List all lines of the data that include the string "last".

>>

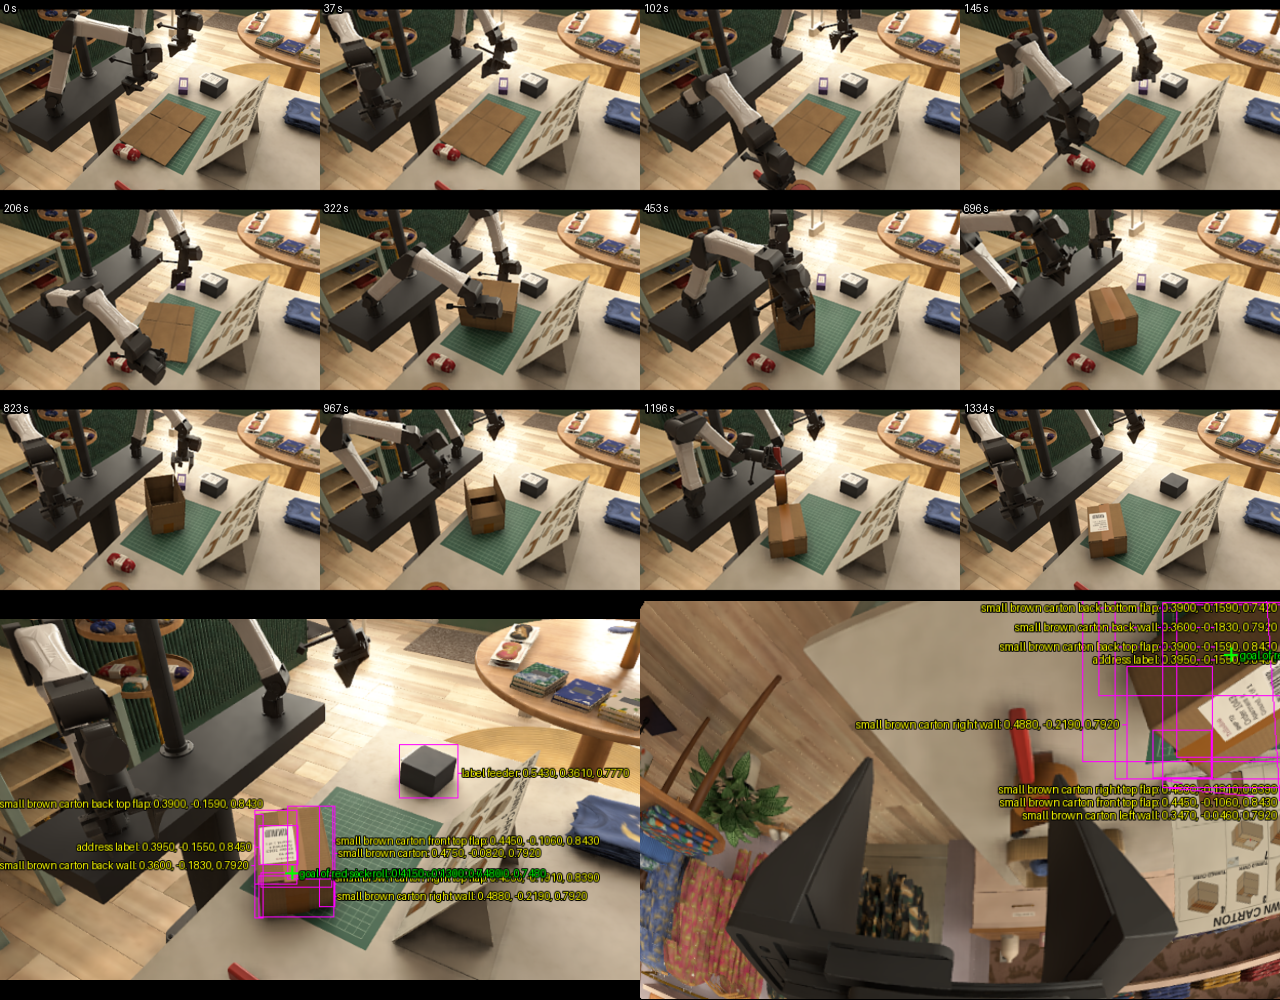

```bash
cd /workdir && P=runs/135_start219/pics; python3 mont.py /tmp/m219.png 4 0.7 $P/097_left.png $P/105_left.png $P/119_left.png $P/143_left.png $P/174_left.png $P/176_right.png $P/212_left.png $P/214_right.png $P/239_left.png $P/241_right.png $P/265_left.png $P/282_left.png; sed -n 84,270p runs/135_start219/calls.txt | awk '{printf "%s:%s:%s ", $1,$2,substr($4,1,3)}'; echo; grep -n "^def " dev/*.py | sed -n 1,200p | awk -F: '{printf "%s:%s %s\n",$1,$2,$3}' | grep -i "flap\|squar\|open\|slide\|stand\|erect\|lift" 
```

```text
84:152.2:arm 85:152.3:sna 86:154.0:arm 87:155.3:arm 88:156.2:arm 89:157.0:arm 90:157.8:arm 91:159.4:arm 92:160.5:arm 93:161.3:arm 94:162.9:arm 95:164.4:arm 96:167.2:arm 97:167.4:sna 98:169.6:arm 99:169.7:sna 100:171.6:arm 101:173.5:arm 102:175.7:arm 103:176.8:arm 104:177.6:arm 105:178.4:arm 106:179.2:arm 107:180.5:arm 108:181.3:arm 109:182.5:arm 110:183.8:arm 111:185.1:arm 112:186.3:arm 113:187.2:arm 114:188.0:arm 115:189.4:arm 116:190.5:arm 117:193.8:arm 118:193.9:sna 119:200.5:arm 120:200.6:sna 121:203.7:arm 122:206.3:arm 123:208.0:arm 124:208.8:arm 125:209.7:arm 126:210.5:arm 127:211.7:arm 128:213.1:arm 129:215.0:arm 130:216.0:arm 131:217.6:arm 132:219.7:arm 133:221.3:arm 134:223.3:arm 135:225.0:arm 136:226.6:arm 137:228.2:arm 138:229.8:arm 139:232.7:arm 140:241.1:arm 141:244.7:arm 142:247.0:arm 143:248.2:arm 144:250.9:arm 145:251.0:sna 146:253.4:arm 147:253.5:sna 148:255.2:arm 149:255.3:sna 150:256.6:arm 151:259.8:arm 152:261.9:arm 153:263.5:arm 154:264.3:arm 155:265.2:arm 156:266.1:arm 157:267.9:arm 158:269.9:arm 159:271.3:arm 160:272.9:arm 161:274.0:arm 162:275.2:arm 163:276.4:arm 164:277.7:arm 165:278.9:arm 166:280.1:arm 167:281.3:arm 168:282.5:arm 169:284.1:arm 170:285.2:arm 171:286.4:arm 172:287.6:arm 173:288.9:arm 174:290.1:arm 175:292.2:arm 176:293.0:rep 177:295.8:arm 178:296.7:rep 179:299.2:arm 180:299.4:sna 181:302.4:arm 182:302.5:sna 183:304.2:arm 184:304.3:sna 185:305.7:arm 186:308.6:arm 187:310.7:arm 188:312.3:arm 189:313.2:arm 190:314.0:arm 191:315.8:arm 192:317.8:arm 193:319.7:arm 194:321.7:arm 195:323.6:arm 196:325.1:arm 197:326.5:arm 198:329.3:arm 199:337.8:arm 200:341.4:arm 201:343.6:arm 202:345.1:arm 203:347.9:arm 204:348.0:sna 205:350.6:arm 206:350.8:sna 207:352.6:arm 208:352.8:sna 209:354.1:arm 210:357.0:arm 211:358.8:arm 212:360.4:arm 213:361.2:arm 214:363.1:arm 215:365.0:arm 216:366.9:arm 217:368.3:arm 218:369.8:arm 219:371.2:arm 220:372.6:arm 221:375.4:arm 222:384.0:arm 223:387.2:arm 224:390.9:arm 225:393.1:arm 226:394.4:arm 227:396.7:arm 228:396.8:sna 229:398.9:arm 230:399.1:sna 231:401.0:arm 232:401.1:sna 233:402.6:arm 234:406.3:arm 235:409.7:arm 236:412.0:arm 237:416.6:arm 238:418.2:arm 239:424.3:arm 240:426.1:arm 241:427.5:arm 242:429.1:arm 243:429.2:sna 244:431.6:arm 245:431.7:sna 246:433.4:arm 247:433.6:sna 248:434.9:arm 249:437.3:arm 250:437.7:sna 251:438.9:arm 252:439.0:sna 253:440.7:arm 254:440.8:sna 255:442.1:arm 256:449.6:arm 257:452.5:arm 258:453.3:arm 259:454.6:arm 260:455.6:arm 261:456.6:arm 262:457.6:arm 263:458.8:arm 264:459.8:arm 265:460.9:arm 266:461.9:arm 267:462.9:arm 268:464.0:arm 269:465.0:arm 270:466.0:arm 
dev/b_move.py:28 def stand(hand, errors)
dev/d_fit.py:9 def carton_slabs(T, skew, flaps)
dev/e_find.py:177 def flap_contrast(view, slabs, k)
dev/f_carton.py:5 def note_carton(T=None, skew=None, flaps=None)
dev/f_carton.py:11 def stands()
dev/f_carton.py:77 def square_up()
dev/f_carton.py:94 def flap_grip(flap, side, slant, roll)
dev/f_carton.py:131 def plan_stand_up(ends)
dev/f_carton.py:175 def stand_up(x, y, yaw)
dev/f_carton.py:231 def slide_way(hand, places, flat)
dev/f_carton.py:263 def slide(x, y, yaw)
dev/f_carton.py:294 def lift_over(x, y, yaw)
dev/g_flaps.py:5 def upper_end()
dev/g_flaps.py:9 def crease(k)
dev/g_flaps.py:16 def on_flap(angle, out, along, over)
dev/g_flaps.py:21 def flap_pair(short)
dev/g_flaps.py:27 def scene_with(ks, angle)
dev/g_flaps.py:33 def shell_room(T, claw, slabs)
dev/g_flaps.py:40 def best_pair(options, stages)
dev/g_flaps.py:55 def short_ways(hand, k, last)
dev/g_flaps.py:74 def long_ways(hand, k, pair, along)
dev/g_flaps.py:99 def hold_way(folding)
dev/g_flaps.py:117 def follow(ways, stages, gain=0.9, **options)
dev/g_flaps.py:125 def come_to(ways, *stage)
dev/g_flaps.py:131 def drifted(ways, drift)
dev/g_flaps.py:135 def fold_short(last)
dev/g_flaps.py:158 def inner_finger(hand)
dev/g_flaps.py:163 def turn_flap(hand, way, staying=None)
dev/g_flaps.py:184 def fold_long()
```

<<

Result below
dev/g_flaps.py:55 def short_ways(hand, k, last)
dev/g_flaps.py:135 def fold_short(last)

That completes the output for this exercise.